Показательны в этом отношений и потешные свадьбы. В 1720 г. состоялось торжество по поводу свадьбы князя-папы И. Бутурлина. Был составлен шутовской список приглашенных, которые должны явиться в маскарадных костюмах. Маскарад продолжался 8 дней, в течение которых затевались всевозможные дурачества и непристойности. Устраивается постель для новобрачных в пирамиде, воздвигнутой перед Сенатом в память счастливой битвы со шведами. Молодых укладывают, напоив их мертвецки пьяными, и заставляют их пить из стаканов, «одна форма которых оскорбление для нравственности» [4, с. 238]. Бракосочетание проходило в церкви св. Троицы. Во время празднования свадьбы князь-папа сидел со своей 60-летней «молодой» подругой за разными столами. Маскарадный Бахус сидел у стола на винной бочке и принуждал пить князя-папу и кардиналов. На следующий день князь-папа вступал в исполнение своих папских обязанностей, раздавая благословение по обряду русских священников.

«Всешутейший собор» прекратил свое существование вместе со смертью Петра, но можно сказать, что он оправдал надежды преобразователя, связанные с формированием нового взгляда на веселье и смех. Трансформация смеховой культуры Средневековья была обусловлена такими целями Петра I, как европеизация русской культуры и утверждение абсолютизма по западному образцу. 

 

Библиографический список 

  1. Бахтин М.М. Творчество Франсуа Рабле и народная культура средневековья и Ренессанса. – М.: Художественная литература, 1990. – 543 с.
  2. Берхгольц Ф.В. Дневник камер-юнкера Ф.В. Берхгольца. 1721–1725: в 4 ч. – М.: Университетская типография, 1902–1903. – 783 с.
  3. Валишевский К.Ф. Иван Грозный. — М. ИКПА, 1989. – 397 с.
  4. Валишевский К.Ф. Петр Великий. По новым документам. — М.: Образование, 1911. – 415 с.
  5. Голиков И.И. Деяния Петра Великого. – М.: Универ. тип.
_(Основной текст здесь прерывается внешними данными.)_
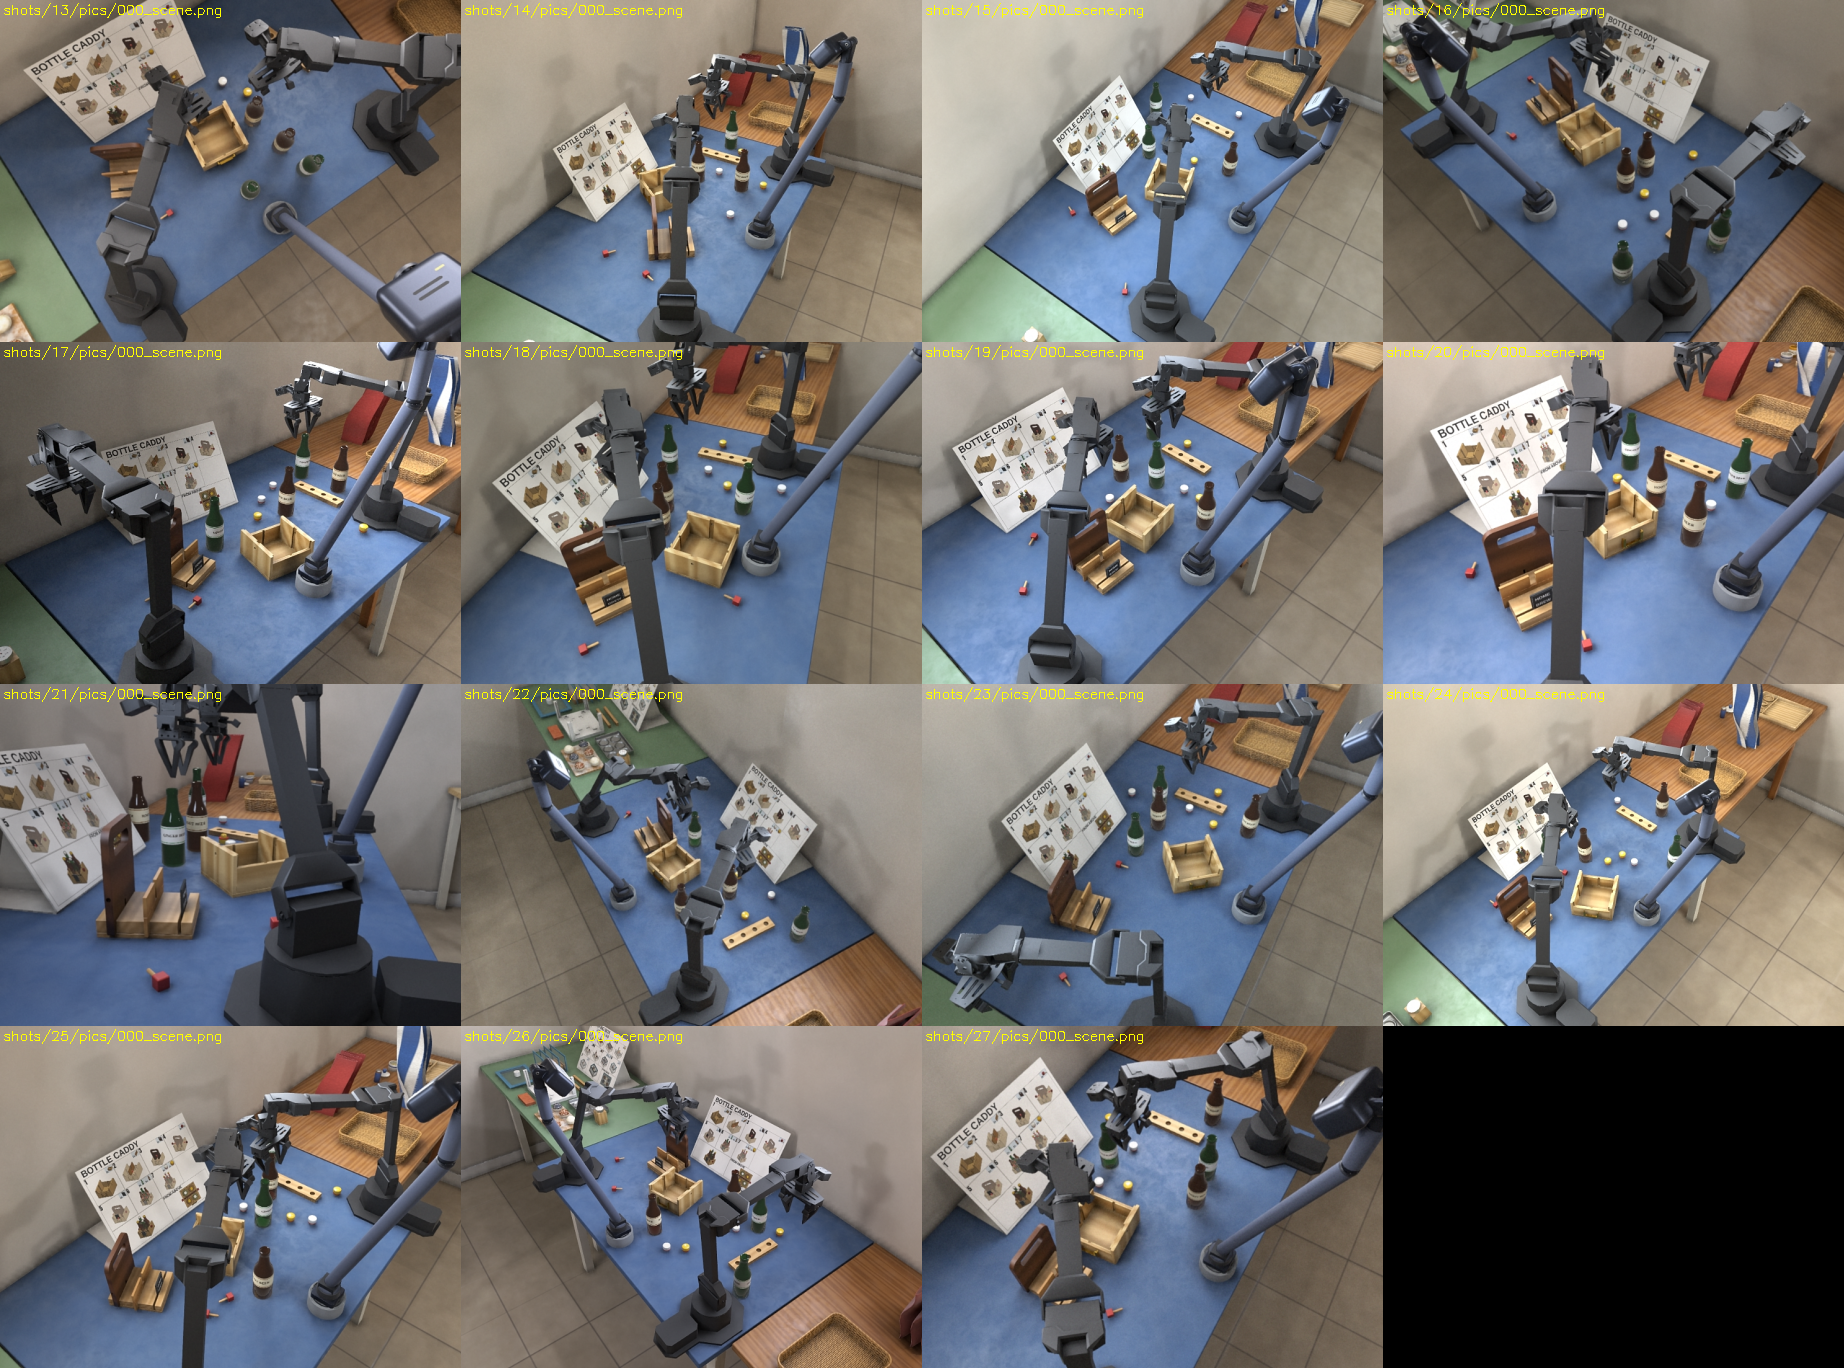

Н. Новикова, 1778-1779. – 368 с.
  6. Ключевский В.О. Исторические портреты: Деятели исторической мысли. — М.: Правда, 1990. – 624 с.
  7. Князьков С.А. Из прошлого русской земли: Время Петра Великого. – М.: Планета, 1991. – 712 с. 
  8. Литвинцева Г.Ю. Европеизация культуры русского дворянства в Петровскую эпоху // Credo. – Оренбург: Оренбургское региональное отделение российского философского общества, 2001. – С.126–139.
  9. Лихачев Д.С., Панченко А.М. Смеховой мир Древней Руси. – Л.: Наука, 1976. – 212 с.
  10. Панченко А.М. Русская культура в канун петровских реформ // Из истории русской культуры XVII- начало XVIII века.- М.: Школа «Языки русской культуры», 1996. — С. 11-261.
  11. Соловьев С.М. История России с древнейших времен. – М., 1962. – 1024 с.
  12. Фоккеродт И.Г. России при Петре Великом. — М.: Общество истории и древностей российских при Московском университете,1874. — 152 с.